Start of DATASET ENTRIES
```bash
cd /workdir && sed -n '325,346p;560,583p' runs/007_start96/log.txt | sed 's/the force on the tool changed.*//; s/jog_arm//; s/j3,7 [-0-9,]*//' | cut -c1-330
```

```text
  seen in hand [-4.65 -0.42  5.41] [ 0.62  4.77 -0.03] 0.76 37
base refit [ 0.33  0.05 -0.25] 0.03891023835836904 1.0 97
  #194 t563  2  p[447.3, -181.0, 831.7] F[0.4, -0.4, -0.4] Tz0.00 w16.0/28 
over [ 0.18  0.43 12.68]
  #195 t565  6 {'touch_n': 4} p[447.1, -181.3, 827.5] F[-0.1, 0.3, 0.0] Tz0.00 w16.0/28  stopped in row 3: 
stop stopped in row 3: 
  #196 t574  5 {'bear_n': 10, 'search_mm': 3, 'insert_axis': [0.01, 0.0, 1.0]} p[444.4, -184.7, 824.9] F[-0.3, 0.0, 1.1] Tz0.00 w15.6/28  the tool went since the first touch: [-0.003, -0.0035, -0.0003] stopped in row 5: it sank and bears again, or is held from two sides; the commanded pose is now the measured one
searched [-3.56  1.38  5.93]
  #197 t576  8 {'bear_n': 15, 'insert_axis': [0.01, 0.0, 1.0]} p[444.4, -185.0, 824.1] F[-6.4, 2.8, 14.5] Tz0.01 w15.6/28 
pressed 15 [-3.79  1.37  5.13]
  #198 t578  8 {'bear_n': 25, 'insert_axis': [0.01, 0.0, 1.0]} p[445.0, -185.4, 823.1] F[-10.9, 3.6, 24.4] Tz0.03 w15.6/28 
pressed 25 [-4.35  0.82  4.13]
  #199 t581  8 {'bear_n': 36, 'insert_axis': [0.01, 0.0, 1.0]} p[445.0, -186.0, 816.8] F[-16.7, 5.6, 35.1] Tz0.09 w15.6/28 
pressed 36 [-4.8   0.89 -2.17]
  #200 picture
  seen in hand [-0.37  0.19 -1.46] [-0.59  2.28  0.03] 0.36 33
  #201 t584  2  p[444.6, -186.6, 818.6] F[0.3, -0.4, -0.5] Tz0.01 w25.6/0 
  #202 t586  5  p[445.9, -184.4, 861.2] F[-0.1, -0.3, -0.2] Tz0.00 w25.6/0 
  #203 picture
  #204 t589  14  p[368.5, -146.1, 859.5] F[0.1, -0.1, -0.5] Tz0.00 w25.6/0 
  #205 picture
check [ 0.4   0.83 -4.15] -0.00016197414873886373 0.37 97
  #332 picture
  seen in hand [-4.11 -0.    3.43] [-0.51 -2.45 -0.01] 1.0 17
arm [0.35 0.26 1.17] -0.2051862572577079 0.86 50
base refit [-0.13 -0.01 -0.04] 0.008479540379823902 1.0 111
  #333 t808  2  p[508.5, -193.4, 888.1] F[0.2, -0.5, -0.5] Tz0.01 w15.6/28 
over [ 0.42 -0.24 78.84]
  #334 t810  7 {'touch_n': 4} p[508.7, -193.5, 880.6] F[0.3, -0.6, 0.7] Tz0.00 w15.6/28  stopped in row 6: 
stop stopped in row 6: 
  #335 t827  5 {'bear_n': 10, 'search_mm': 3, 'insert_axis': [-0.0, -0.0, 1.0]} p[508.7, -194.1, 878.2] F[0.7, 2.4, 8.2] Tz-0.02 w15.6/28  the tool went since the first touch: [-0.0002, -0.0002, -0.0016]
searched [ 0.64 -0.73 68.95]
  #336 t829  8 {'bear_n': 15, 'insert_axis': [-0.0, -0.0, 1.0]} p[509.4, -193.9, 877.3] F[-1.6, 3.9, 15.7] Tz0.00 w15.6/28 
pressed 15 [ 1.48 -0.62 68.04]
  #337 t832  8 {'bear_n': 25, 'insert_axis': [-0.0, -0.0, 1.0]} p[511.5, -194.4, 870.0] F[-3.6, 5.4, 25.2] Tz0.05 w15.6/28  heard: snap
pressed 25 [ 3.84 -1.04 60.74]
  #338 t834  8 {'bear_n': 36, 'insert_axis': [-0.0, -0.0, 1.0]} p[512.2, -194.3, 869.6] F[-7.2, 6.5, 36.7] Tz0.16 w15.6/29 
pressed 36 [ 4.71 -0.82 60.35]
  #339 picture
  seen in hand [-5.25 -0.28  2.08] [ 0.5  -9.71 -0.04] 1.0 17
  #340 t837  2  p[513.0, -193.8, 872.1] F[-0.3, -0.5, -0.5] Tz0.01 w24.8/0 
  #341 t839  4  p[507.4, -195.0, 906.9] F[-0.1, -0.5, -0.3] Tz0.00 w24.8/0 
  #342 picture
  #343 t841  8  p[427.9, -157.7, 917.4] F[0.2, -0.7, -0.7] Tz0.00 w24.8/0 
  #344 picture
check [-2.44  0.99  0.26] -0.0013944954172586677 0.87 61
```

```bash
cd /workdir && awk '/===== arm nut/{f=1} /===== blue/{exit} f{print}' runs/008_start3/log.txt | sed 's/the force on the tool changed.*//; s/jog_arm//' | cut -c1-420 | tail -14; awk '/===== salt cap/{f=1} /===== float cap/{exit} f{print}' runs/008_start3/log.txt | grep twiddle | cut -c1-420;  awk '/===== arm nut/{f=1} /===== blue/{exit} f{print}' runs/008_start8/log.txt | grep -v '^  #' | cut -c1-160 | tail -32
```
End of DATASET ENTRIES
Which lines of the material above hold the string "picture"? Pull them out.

  #200 picture
  #203 picture
  #205 picture
  #332 picture
  #339 picture
  #342 picture
  #344 picture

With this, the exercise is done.